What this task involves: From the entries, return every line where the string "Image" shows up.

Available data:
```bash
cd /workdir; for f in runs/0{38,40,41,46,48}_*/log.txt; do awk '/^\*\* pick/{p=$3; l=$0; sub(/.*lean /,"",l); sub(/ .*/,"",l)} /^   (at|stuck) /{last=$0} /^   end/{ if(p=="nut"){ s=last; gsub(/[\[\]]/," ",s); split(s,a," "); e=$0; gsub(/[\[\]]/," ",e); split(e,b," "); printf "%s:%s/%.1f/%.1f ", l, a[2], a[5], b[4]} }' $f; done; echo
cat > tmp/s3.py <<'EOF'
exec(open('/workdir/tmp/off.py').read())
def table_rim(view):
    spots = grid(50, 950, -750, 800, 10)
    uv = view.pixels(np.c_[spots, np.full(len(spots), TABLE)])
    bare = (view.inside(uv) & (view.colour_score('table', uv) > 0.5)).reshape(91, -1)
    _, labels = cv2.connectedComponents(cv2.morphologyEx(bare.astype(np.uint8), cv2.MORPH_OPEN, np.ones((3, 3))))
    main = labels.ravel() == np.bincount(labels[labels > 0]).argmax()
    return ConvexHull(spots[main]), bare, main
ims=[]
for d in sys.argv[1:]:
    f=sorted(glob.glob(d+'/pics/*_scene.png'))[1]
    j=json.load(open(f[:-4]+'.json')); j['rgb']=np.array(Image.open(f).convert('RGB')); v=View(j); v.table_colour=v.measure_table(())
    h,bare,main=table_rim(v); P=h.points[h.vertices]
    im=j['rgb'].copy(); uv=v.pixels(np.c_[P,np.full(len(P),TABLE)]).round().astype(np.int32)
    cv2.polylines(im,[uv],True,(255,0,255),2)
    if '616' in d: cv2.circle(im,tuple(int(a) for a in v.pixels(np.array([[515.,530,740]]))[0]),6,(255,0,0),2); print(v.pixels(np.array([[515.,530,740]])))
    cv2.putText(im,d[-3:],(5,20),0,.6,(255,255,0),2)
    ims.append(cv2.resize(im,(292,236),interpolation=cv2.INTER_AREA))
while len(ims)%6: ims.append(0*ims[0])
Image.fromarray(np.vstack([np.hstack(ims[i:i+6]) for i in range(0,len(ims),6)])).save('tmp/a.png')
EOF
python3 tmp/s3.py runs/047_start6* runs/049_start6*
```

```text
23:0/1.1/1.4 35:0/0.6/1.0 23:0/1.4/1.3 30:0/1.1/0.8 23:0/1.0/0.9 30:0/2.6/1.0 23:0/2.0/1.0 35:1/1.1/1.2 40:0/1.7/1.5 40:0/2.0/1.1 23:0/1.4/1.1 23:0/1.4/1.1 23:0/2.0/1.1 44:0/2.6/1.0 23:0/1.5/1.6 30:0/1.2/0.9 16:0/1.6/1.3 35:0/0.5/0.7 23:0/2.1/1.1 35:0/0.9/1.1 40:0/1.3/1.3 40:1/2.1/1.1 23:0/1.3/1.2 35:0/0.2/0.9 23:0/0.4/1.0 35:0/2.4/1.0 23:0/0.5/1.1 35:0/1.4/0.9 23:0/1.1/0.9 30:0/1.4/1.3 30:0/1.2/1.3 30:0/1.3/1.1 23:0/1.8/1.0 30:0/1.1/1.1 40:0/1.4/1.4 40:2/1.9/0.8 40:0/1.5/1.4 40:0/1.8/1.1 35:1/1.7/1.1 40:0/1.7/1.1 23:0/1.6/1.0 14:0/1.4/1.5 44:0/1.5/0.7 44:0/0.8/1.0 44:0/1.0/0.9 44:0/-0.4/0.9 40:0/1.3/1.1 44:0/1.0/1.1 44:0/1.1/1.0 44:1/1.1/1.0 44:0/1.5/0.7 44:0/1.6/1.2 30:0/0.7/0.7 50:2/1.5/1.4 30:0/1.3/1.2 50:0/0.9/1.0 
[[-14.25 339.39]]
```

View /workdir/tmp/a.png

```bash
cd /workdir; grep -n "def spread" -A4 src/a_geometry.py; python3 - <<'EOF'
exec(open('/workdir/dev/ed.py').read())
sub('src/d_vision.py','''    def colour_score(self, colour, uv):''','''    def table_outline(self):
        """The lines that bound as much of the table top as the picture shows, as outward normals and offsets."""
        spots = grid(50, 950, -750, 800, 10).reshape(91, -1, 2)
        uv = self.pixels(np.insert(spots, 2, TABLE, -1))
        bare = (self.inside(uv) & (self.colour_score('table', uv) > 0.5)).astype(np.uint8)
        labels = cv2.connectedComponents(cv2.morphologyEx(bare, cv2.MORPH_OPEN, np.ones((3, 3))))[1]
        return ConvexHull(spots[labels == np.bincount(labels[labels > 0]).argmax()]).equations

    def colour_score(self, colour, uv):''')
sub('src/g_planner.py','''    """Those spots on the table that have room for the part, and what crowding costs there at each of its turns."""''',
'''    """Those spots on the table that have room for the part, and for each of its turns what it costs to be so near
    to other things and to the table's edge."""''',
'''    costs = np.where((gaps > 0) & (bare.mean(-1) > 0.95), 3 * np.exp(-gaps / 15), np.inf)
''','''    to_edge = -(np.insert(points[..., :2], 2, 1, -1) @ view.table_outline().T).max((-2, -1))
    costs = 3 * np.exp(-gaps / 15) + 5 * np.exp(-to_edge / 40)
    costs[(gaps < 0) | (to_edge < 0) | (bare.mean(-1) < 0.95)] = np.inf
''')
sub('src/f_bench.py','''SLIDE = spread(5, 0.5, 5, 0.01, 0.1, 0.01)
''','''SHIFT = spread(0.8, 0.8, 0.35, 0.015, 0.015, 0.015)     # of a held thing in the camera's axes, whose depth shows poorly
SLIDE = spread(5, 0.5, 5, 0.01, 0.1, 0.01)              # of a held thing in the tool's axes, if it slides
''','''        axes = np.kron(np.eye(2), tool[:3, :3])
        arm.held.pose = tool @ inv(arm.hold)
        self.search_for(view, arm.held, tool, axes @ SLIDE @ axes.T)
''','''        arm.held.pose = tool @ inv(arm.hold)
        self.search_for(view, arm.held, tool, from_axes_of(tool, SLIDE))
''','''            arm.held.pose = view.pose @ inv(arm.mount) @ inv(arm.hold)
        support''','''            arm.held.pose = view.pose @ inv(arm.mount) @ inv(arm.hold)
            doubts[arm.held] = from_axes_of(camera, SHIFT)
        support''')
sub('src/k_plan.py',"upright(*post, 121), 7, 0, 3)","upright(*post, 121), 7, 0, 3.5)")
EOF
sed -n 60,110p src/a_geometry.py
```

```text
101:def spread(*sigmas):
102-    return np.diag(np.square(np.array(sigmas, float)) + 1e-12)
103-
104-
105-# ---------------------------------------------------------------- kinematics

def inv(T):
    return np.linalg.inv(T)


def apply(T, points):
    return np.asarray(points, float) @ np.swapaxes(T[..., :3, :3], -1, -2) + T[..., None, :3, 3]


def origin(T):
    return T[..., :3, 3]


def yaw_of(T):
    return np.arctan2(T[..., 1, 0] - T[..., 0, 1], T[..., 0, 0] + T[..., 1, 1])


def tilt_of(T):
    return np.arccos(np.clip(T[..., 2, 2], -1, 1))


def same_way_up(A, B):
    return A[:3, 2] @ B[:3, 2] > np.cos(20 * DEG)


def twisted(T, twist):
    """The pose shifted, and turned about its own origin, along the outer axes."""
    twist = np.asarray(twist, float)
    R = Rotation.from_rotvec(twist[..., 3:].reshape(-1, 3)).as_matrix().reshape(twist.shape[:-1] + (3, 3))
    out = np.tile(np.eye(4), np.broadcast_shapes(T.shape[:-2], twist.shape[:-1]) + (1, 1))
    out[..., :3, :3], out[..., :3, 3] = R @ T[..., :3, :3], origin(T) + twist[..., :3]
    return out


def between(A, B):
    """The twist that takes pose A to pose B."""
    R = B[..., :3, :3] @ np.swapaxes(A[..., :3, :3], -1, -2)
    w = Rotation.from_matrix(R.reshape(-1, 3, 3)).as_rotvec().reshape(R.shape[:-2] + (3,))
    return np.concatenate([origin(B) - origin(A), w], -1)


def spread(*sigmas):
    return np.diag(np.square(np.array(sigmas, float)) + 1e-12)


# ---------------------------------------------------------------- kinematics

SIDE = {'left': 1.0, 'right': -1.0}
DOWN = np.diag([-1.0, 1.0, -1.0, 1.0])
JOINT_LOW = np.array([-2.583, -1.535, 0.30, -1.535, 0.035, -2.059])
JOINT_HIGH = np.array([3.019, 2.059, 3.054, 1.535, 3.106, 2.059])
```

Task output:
    j=json.load(open(f[:-4]+'.json')); j['rgb']=np.array(Image.open(f).convert('RGB')); v=View(j); v.table_colour=v.measure_table(())
Image.fromarray(np.vstack([np.hstack(ims[i:i+6]) for i in range(0,len(ims),6)])).save('tmp/a.png')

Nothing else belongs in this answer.